The former Vice President said this while speaking during a meeting with the leadership of the Christian Association of Nigeria (CAN) in Abuja on Tuesday.

The PDP presidential flag-bearer, who stressed the need for a constitutional amendment which he promised to work on if elected as president in 2023, said he would decentralise the Nigerian Police Force (NPF) to states and communities.

He said: “There is a difference between the government that ran this country from 1999 to 2015 and the government that has been running this country from 2015 till date.

“One example I want to give you, they said they believe in restructuring but did they restructure? So they told Nigerians what they wanted to hear and did a different thing when they got the opportunity and came on board. In PDP we don’t behave like that.

“The fundamental front lines that we have seen in the last 7 to 8 years only occurred because you wanted to change in 2015, and you elected the change you are seeing and experiencing now.”

Atiku added that CAN’s charter of demands holds the same content with his book which he authored in 2015 which he said has continued to believe in and stand by despite the disagreement between him and his then principal, former President Olusegun Obasanjo, and his constituency in Adamawa State.

“I stand before you here not to campaign but to tell you the honest truth, what you have presented to us is what I have always believed in, and if I have the opportunity, I swear to God, I will do it.

“Not only did my President and I have problems, but I also had problems with my own constituency where I come from, but because it is something that I believed in, I still stand by those objectives in that book,” the former Vice President said.

Speaking on the decentralisation of the NPF, Atiku said: “We cannot have state police without having a constitutional amendment, so we will go into constitution amendment where we will have different levels of police. These are our plans to tackle the security challenges facing the country.

“For sure we need a judicial amendment; first of all, there are poor wages for Judges and very poor working conditions.

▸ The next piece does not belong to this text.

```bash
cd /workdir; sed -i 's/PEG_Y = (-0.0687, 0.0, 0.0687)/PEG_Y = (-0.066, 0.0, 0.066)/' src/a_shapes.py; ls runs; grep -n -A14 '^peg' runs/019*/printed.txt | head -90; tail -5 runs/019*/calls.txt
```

Again, the judiciary has levels, the federal judiciary, and state, but we will attempt as much as possible to have a judicial reform where we will improve the dispensation of justice and also the welfare of judges.

“I am a supporter of the removal of clause of the definition of indigenship in our constitution, once you reside in any part of the country, and you pay your taxes, you should be entitled to indigenship.”

Also speaking at the meeting, the PDP’s vice-presidential candidate and Delta State Governor, Ifeanyi Okowa, said Nigeria was in dire need of a leader who was humble and patient enough to listen to the demands and yearnings of the people he wants to govern.

“There is disunity, we have never been as divided as we are and at this moment we need a man of humility and patience to sit with all the different classes of Nigerians to listen to them and think along with them and that man must have the needed experience to guide and lease the nation,” Okowa stated.

On his part, the CAN President, Daniel Okoh, blamed the challenges bewildering Nigeria on what he described as the “incoherent constitutional and institutional framework” of the country.

Okoh stressed that CAN had spent time reviewing the problems that hindered peace and progress in the country and articulated suggestions on how best to resolve them.

“We have consulted with Nigerians of diverse religious, ethnic, and social identities on the problems of the country and the solutions to them have been articulated in the strategic document we call the Charter for Future Nigeria

“The document considers this incoherence in political, social, and economic dimensions. It makes genuine recommendations for resolving Nigeria’s recurrent crises that border on justice and fairness, equality of all ethnic and religious groups, equal access to basic economic and social rights, political freedom, and an egalitarian and just social order,” he noted.

Okoh added that the essence of the dialogue was to ensure that all the presidential candidates understand the concerns of Nigerian Christians and propose policies and programmes to address them.